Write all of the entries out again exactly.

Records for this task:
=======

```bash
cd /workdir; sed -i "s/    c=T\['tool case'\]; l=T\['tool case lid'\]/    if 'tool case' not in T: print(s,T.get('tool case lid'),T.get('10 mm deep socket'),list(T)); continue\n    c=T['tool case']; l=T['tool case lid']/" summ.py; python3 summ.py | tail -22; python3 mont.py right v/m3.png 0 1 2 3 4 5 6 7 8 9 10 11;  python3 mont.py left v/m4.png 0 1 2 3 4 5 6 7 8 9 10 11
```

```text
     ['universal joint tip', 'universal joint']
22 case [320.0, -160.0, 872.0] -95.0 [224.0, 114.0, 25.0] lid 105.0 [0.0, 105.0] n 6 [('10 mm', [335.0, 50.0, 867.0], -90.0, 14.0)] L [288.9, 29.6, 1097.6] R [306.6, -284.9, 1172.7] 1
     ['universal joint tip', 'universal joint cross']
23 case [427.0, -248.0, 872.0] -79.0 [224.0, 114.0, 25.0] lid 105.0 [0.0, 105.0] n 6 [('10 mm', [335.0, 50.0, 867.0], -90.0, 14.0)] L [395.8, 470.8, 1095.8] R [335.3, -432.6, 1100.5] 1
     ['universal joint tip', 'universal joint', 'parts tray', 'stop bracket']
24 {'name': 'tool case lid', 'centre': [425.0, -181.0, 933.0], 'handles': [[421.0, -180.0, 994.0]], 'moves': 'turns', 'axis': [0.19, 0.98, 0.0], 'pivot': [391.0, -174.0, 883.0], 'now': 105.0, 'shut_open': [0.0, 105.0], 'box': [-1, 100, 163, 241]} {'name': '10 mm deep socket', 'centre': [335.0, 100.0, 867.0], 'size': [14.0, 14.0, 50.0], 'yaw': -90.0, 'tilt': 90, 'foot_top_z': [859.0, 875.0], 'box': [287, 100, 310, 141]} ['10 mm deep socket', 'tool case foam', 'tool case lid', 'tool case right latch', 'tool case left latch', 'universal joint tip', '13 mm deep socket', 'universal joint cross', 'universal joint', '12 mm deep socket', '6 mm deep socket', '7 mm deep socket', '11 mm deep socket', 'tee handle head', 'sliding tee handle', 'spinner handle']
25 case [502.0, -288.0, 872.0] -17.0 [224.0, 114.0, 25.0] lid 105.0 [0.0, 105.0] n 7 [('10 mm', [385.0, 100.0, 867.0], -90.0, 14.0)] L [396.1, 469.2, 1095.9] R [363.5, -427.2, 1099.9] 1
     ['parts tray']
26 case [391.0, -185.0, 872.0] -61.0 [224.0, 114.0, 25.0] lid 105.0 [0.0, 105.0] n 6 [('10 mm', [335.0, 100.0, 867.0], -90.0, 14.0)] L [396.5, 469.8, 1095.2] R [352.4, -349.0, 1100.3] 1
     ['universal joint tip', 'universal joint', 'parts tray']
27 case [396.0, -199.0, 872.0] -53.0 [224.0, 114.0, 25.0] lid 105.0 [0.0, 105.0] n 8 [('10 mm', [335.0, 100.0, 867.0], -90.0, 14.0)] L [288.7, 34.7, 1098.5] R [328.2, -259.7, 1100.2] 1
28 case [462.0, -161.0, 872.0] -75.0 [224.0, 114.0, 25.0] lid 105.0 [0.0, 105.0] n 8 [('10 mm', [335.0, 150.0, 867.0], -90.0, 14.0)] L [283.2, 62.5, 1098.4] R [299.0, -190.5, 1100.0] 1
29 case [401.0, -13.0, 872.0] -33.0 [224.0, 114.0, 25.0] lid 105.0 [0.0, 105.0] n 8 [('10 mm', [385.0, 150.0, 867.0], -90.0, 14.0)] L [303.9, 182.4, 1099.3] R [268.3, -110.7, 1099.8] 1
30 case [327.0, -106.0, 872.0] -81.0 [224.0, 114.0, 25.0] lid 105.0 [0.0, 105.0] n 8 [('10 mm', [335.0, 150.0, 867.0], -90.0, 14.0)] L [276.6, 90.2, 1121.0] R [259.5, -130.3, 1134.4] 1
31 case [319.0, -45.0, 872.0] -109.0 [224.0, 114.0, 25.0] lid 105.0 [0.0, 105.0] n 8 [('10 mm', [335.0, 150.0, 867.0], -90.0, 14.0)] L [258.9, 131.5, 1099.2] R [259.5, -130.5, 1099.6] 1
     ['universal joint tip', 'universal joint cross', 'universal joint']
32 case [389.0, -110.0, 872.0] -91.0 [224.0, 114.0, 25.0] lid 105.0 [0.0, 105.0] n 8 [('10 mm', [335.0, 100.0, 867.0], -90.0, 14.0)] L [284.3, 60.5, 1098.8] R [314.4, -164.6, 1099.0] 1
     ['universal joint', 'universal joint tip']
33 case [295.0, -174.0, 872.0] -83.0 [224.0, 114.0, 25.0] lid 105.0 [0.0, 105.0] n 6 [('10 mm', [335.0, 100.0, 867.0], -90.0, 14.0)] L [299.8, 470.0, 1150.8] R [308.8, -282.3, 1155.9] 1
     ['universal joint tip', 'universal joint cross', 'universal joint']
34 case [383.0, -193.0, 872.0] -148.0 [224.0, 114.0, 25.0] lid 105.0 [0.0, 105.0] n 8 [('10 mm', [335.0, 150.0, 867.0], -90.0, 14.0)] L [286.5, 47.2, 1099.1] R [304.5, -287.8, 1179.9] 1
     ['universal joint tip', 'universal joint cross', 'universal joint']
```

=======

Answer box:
```bash
cd /workdir; sed -i "s/    c=T\['tool case'\]; l=T\['tool case lid'\]/    if 'tool case' not in T: print(s,T.get('tool case lid'),T.get('10 mm deep socket'),list(T)); continue\n    c=T['tool case']; l=T['tool case lid']/" summ.py; python3 summ.py | tail -22; python3 mont.py right v/m3.png 0 1 2 3 4 5 6 7 8 9 10 11;  python3 mont.py left v/m4.png 0 1 2 3 4 5 6 7 8 9 10 11
```

```text
     ['universal joint tip', 'universal joint']
22 case [320.0, -160.0, 872.0] -95.0 [224.0, 114.0, 25.0] lid 105.0 [0.0, 105.0] n 6 [('10 mm', [335.0, 50.0, 867.0], -90.0, 14.0)] L [288.9, 29.6, 1097.6] R [306.6, -284.9, 1172.7] 1
     ['universal joint tip', 'universal joint cross']
23 case [427.0, -248.0, 872.0] -79.0 [224.0, 114.0, 25.0] lid 105.0 [0.0, 105.0] n 6 [('10 mm', [335.0, 50.0, 867.0], -90.0, 14.0)] L [395.8, 470.8, 1095.8] R [335.3, -432.6, 1100.5] 1
     ['universal joint tip', 'universal joint', 'parts tray', 'stop bracket']
24 {'name': 'tool case lid', 'centre': [425.0, -181.0, 933.0], 'handles': [[421.0, -180.0, 994.0]], 'moves': 'turns', 'axis': [0.19, 0.98, 0.0], 'pivot': [391.0, -174.0, 883.0], 'now': 105.0, 'shut_open': [0.0, 105.0], 'box': [-1, 100, 163, 241]} {'name': '10 mm deep socket', 'centre': [335.0, 100.0, 867.0], 'size': [14.0, 14.0, 50.0], 'yaw': -90.0, 'tilt': 90, 'foot_top_z': [859.0, 875.0], 'box': [287, 100, 310, 141]} ['10 mm deep socket', 'tool case foam', 'tool case lid', 'tool case right latch', 'tool case left latch', 'universal joint tip', '13 mm deep socket', 'universal joint cross', 'universal joint', '12 mm deep socket', '6 mm deep socket', '7 mm deep socket', '11 mm deep socket', 'tee handle head', 'sliding tee handle', 'spinner handle']
25 case [502.0, -288.0, 872.0] -17.0 [224.0, 114.0, 25.0] lid 105.0 [0.0, 105.0] n 7 [('10 mm', [385.0, 100.0, 867.0], -90.0, 14.0)] L [396.1, 469.2, 1095.9] R [363.5, -427.2, 1099.9] 1
     ['parts tray']
26 case [391.0, -185.0, 872.0] -61.0 [224.0, 114.0, 25.0] lid 105.0 [0.0, 105.0] n 6 [('10 mm', [335.0, 100.0, 867.0], -90.0, 14.0)] L [396.5, 469.8, 1095.2] R [352.4, -349.0, 1100.3] 1
     ['universal joint tip', 'universal joint', 'parts tray']
27 case [396.0, -199.0, 872.0] -53.0 [224.0, 114.0, 25.0] lid 105.0 [0.0, 105.0] n 8 [('10 mm', [335.0, 100.0, 867.0], -90.0, 14.0)] L [288.7, 34.7, 1098.5] R [328.2, -259.7, 1100.2] 1
28 case [462.0, -161.0, 872.0] -75.0 [224.0, 114.0, 25.0] lid 105.0 [0.0, 105.0] n 8 [('10 mm', [335.0, 150.0, 867.0], -90.0, 14.0)] L [283.2, 62.5, 1098.4] R [299.0, -190.5, 1100.0] 1
29 case [401.0, -13.0, 872.0] -33.0 [224.0, 114.0, 25.0] lid 105.0 [0.0, 105.0] n 8 [('10 mm', [385.0, 150.0, 867.0], -90.0, 14.0)] L [303.9, 182.4, 1099.3] R [268.3, -110.7, 1099.8] 1
30 case [327.0, -106.0, 872.0] -81.0 [224.0, 114.0, 25.0] lid 105.0 [0.0, 105.0] n 8 [('10 mm', [335.0, 150.0, 867.0], -90.0, 14.0)] L [276.6, 90.2, 1121.0] R [259.5, -130.3, 1134.4] 1
31 case [319.0, -45.0, 872.0] -109.0 [224.0, 114.0, 25.0] lid 105.0 [0.0, 105.0] n 8 [('10 mm', [335.0, 150.0, 867.0], -90.0, 14.0)] L [258.9, 131.5, 1099.2] R [259.5, -130.5, 1099.6] 1
     ['universal joint tip', 'universal joint cross', 'universal joint']
32 case [389.0, -110.0, 872.0] -91.0 [224.0, 114.0, 25.0] lid 105.0 [0.0, 105.0] n 8 [('10 mm', [335.0, 100.0, 867.0], -90.0, 14.0)] L [284.3, 60.5, 1098.8] R [314.4, -164.6, 1099.0] 1
     ['universal joint', 'universal joint tip']
33 case [295.0, -174.0, 872.0] -83.0 [224.0, 114.0, 25.0] lid 105.0 [0.0, 105.0] n 6 [('10 mm', [335.0, 100.0, 867.0], -90.0, 14.0)] L [299.8, 470.0, 1150.8] R [308.8, -282.3, 1155.9] 1
     ['universal joint tip', 'universal joint cross', 'universal joint']
34 case [383.0, -193.0, 872.0] -148.0 [224.0, 114.0, 25.0] lid 105.0 [0.0, 105.0] n 8 [('10 mm', [335.0, 150.0, 867.0], -90.0, 14.0)] L [286.5, 47.2, 1099.1] R [304.5, -287.8, 1179.9] 1
     ['universal joint tip', 'universal joint cross', 'universal joint']
```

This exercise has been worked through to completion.